TBB ve Gaziantep Büyükşehir Belediye Başkanı Fatma Şahin ise dünya tarihine bakıldığında büyük salgınların her zaman yaşandığını ifade ederek, dünyada salgınla ilgili gelişmeleri yakından takip ettiklerini söyledi.
Dünyanın önemli bir dönemden geçtiğine dikkati çeken Şahin, "Bu musibetin rahmete dönüşmesi için bu önemli salgınla mücadele sürecinde, Sayın Cumhurbaşkanımızın liderliğiyle ulusal bir mücadele yapıldığını görüyoruz. Burada en önemli uygulama belediyelerde, yerel yönetimlerde. Cumhurbaşkanımızın, İçişleri Bakanımızın, Çevre ve Şehircilik Bakanımızın genelgeleri, Bilim Kurulundan çıkan, hıfzıssıhha kurulundan çıkan kararlar var. Ben ve arkadaşlarım yoğun bir şekilde bunların takipçisi oluyoruz. Hem şehrimizde, hem ülkemizde, hem dünyada bütün gelişmeleri çok yakinen takip ediyoruz." şeklinde konuştu.
Fatma Şahin, TBB olarak salgın başlar başlamaz sanal ortamda encümen toplantısı yaparak süreçte yaşanan zorlukları ve ihtiyaçları tespit edip, çok hızlı bir şekilde çözüme kavuşturduklarını kaydetti.
Salgının tüm yönleriyle incelenmesi ve dersler çıkarılması gerektiğini aktaran Şahin, Gaziantep olarak süreci iyi yönettiklerini dile getirdi.
Fatma Şahin, gelecek hafta da diğer ülkelerdeki kardeş şehirlerle ortak çalışma yapacaklarını bildirerek, dünyanın bu sorununa ortak çözüm üretilmesi gerektiğini sözlerine ekledi.
"Mayıs ayında vakaların azaldığını görebiliriz"
Sağlık Bakanlığı Koronavirüs Bilim Kurulu Üyesi Prof. Dr. Ateş Kara ise hastanelerin ve özellikle yoğun bakımlardaki kapasitenin Türkiye için salgın sürecinde önemli bir avantaj olduğunu dile getirdi.
Öte yandan erken alınan ilaçlar nedeniyle tanı konulan her hastaya hemen tedaviye başlanma imkanı bulunduğunu anlatan Kara, "Avrupa'da, ABD'de gördüğümüz koridorlardaki hasta yığılması ve çok hastanın aynı cihaza bağlanması gibi sıkıntılar yaşamadık. Bunlar yaşadığımız çok büyük avantajlardı." dedi.

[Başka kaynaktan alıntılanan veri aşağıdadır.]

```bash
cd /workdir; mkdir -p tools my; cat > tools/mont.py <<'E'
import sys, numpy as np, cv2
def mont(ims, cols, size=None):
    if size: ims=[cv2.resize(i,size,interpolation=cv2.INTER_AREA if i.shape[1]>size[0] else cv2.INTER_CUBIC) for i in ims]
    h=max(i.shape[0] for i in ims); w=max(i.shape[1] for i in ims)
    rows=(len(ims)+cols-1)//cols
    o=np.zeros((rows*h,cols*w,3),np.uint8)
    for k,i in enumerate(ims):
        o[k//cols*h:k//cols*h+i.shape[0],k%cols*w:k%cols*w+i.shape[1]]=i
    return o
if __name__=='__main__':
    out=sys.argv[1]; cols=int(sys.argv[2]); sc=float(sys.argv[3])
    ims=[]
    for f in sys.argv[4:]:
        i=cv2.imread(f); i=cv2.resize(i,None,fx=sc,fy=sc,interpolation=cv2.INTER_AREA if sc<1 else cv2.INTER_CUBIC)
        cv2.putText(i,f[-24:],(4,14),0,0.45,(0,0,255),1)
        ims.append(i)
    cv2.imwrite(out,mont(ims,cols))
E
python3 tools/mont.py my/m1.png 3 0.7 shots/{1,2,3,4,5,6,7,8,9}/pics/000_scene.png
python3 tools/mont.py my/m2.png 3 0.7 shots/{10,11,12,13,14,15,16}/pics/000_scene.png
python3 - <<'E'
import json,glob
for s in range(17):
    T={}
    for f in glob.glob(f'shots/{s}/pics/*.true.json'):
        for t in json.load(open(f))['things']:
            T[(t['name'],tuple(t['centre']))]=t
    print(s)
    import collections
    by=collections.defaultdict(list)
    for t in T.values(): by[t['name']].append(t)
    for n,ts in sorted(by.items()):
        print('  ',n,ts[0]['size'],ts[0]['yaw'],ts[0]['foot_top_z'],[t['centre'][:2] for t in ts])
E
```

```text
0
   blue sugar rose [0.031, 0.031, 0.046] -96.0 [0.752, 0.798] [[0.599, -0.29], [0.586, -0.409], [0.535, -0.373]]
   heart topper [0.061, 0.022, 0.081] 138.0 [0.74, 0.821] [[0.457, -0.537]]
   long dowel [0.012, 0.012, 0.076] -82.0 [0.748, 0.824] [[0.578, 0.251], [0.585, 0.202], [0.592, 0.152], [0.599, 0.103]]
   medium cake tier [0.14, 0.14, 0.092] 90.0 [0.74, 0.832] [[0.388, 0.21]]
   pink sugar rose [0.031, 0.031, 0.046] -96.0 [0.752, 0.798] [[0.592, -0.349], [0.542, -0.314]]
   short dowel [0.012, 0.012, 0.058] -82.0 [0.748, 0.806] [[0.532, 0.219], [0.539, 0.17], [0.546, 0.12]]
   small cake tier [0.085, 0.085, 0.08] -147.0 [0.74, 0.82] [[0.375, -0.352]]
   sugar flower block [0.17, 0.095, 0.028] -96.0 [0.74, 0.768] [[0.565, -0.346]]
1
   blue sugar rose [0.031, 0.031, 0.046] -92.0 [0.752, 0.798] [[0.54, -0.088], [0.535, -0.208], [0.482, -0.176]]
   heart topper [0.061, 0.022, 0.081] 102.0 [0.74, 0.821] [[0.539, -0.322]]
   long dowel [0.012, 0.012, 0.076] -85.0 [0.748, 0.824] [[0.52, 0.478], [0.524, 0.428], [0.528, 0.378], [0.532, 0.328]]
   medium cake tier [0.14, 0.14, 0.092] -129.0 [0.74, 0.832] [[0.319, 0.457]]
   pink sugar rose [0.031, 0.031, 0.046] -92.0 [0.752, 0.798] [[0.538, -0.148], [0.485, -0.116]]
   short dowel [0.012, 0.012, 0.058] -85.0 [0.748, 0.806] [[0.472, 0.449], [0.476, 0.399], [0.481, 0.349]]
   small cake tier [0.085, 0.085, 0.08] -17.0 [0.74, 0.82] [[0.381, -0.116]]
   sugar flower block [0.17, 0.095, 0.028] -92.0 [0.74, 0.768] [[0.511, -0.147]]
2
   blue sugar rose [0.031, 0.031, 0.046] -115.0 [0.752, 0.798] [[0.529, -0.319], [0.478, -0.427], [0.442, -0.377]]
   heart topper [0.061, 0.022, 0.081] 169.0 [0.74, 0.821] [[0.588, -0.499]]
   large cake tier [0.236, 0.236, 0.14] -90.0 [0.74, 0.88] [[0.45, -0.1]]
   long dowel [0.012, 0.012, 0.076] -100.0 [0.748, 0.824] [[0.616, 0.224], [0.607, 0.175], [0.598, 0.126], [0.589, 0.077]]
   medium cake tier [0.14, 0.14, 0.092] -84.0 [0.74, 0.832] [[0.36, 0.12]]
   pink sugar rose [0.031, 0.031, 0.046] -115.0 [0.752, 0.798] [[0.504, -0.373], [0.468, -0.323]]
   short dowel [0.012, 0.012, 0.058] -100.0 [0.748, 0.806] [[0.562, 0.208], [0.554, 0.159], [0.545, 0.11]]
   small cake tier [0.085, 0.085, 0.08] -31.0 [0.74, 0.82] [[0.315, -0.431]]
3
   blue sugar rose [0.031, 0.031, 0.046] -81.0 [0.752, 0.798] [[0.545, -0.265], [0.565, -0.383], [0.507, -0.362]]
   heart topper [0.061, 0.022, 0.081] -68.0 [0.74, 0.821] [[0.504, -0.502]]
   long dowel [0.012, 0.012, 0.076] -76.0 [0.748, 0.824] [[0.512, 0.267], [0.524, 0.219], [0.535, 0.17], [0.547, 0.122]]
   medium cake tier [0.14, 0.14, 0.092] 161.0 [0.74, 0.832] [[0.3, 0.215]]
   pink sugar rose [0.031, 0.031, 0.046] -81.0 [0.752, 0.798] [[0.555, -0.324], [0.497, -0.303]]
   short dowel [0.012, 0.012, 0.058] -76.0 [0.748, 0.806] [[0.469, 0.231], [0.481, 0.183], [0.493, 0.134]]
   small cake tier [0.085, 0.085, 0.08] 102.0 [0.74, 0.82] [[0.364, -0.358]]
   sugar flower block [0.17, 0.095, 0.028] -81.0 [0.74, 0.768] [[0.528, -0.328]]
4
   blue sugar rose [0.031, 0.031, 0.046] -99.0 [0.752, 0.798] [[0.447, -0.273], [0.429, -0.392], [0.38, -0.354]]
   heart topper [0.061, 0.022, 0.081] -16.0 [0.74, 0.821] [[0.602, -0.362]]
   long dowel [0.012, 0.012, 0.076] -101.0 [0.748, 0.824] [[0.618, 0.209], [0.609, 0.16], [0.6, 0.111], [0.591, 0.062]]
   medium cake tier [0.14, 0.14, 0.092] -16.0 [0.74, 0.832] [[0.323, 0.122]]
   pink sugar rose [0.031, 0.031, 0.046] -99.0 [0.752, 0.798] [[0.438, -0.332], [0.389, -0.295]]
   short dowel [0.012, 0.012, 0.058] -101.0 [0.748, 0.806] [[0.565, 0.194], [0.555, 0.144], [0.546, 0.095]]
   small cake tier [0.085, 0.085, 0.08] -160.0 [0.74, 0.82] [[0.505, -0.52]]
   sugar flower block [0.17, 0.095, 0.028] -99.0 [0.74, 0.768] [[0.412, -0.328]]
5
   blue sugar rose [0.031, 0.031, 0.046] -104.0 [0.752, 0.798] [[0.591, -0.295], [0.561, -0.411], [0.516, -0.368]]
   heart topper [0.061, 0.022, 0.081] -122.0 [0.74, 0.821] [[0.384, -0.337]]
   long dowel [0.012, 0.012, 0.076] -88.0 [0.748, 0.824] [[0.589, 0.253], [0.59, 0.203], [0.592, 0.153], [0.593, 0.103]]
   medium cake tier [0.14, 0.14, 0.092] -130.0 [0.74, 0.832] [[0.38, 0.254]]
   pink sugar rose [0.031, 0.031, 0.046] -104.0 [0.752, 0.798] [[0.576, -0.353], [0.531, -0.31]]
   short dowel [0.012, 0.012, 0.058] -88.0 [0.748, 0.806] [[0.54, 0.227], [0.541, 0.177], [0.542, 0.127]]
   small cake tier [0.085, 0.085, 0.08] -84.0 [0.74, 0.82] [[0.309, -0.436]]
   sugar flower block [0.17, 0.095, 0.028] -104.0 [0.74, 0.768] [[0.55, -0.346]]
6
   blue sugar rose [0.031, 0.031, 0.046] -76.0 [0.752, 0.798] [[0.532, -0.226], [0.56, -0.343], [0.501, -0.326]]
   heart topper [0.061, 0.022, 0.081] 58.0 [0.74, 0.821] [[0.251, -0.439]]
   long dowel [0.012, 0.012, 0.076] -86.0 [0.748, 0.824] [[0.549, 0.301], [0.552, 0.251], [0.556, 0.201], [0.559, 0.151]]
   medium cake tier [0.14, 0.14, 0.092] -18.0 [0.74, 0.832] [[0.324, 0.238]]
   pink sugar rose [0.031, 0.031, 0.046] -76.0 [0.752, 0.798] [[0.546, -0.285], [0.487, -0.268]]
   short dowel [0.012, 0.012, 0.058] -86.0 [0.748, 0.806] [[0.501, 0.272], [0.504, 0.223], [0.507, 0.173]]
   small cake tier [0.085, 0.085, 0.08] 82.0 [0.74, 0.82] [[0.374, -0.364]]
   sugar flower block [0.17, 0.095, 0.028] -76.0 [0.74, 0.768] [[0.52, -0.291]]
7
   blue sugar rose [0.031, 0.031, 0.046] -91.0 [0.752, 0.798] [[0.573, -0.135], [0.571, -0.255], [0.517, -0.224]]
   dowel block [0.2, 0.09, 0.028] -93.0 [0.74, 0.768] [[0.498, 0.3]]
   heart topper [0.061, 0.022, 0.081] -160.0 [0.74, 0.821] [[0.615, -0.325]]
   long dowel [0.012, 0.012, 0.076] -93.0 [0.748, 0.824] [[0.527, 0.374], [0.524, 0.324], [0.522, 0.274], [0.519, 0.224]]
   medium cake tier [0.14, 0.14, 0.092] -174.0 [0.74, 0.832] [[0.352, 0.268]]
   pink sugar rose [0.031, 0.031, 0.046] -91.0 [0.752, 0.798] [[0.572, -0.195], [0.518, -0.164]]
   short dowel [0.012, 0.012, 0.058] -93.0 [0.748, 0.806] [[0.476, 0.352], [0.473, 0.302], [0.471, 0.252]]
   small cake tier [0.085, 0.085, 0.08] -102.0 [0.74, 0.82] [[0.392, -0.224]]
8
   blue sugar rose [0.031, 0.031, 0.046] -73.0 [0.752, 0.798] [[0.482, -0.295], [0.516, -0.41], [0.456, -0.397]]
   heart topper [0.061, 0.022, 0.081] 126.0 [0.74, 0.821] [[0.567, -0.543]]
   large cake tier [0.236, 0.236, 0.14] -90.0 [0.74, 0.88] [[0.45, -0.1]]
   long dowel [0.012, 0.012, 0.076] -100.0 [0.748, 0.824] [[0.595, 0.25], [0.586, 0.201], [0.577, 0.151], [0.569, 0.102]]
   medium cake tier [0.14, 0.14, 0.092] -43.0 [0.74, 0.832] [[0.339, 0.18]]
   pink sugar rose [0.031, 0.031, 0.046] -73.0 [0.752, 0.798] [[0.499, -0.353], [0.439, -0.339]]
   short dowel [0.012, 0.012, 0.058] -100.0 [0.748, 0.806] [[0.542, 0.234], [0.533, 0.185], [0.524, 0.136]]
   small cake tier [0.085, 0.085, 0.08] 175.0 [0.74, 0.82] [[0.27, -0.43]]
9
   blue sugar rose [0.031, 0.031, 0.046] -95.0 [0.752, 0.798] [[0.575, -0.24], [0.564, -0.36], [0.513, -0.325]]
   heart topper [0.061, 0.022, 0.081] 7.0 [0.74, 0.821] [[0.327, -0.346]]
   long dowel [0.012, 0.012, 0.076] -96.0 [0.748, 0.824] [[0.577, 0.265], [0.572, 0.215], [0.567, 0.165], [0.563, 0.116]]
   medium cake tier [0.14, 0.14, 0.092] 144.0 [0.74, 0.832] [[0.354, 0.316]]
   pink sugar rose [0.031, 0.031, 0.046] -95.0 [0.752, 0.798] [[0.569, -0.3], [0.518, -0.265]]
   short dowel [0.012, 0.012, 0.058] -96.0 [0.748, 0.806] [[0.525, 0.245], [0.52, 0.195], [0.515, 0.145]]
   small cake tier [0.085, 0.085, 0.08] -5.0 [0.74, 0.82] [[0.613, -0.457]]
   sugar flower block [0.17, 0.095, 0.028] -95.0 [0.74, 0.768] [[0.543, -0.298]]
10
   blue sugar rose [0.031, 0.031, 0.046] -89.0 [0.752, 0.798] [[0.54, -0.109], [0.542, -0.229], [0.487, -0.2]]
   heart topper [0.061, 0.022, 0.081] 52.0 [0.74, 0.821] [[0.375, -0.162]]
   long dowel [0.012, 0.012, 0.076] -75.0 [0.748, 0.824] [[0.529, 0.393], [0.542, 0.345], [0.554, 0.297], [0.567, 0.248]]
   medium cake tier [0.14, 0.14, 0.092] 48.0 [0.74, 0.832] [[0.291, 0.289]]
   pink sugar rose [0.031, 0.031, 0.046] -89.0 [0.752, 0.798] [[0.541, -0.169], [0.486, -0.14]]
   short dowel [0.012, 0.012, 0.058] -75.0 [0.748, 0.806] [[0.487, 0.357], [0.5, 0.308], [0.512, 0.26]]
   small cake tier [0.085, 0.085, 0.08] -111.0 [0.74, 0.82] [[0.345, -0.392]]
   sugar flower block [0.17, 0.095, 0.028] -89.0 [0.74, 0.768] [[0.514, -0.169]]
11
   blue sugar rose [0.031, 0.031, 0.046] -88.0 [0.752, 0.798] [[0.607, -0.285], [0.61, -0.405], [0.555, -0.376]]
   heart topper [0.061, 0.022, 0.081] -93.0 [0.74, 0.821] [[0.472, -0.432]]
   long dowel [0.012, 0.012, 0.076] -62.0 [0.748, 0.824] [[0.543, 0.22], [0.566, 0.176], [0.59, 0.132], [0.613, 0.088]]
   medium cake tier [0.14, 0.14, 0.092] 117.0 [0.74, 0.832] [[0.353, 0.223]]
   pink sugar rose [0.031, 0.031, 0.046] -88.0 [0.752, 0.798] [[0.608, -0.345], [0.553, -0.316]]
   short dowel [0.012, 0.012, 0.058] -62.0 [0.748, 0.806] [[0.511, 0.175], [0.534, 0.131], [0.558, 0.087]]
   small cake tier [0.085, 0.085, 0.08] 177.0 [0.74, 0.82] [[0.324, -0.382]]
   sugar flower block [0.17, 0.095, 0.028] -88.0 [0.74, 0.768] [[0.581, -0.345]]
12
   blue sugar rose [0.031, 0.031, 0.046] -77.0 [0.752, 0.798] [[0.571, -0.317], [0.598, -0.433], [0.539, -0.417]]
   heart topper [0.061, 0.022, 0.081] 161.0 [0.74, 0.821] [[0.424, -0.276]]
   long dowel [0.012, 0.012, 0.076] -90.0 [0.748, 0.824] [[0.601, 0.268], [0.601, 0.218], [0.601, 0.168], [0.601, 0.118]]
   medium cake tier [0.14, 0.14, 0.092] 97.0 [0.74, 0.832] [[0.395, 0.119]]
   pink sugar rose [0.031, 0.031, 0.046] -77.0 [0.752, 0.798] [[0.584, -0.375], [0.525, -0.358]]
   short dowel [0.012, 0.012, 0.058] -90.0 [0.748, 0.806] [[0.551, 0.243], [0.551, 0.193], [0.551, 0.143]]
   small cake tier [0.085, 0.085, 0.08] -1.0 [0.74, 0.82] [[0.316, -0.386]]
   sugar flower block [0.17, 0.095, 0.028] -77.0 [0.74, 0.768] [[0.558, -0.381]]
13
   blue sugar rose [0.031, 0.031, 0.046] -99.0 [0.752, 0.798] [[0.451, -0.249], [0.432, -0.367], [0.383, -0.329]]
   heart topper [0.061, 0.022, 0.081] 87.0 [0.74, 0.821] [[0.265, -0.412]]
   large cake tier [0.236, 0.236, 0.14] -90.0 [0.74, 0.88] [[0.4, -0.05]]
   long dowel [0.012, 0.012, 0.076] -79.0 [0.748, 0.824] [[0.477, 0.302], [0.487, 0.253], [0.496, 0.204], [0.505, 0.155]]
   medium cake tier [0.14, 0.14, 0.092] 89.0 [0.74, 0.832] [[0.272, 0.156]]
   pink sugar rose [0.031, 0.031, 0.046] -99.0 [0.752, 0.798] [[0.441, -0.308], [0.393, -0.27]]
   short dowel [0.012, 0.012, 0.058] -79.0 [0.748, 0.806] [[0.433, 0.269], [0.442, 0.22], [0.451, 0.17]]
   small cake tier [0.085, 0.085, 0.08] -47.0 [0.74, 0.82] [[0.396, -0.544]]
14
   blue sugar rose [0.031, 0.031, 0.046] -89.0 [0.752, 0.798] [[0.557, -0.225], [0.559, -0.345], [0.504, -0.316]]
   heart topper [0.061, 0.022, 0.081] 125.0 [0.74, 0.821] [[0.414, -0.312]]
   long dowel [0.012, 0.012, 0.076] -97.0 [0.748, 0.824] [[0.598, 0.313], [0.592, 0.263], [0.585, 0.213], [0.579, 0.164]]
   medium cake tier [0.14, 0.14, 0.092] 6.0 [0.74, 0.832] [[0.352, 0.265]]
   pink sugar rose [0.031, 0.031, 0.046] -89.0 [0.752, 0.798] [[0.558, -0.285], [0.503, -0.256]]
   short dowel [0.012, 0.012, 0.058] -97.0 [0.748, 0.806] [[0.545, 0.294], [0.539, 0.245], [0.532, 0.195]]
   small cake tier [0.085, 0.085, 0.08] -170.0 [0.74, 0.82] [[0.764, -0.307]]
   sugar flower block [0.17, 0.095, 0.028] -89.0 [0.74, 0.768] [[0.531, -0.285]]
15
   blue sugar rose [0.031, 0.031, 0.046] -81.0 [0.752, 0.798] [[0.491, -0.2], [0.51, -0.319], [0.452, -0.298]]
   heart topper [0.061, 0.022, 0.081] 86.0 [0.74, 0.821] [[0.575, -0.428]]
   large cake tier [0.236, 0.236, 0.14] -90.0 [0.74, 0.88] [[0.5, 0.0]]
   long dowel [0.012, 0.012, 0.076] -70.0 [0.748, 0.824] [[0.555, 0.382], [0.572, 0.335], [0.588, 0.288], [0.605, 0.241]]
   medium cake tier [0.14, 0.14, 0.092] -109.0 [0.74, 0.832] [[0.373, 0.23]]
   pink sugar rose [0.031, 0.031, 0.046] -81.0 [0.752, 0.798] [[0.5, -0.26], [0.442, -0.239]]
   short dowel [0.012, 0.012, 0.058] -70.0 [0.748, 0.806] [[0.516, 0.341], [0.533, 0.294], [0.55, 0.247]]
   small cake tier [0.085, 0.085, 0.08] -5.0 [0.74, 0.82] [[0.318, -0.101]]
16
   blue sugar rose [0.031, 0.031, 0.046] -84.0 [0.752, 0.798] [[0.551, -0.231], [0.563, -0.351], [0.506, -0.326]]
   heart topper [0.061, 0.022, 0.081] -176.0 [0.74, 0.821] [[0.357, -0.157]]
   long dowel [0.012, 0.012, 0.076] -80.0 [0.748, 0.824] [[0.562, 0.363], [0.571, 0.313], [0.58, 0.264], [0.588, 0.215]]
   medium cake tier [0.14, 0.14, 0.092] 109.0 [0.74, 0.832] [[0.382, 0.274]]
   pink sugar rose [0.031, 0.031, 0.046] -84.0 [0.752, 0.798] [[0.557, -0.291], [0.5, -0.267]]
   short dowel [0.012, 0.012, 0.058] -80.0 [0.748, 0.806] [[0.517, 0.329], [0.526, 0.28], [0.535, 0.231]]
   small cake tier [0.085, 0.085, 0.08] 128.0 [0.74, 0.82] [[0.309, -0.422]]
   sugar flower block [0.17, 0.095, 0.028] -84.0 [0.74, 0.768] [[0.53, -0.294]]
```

Dünyadaki en düşük ölüm rakamlarına sahip ülkelerden birinin Türkiye olduğunu aktaran Prof. Dr. Kara, şöyle konuştu:
"Türkiye olarak bu süreci böyle atlatabilirsek şunu gösterme şansımız var; Türkiye ciddi anlamda bir sağlık merkezi olabilir. Türkiye ciddi anlamda dünyanın sağlıkta tedavi merkezi olabilir. Bu noktadan itibaren bunu göstermemiz lazım. Bu başarıyı sürdürmemiz halinde ülkemiz için çok büyük artı değer kazanmış oluruz. Şu anki rakamlara bakacaksak olursak, önümüzdeki 4-5 gün bu şekilde gidebilirsek nisan ayı sonunda en tepe noktayı görüp, mayıs ayında da vakaların azaldığını görebiliriz. Bunun için izolasyon kurallarına ve diğer tedbir kurallarına uymamız lazım ki başarıyı sürdürelim."
Toplantıda diğer katılımcılar da sunumlarını yaptı.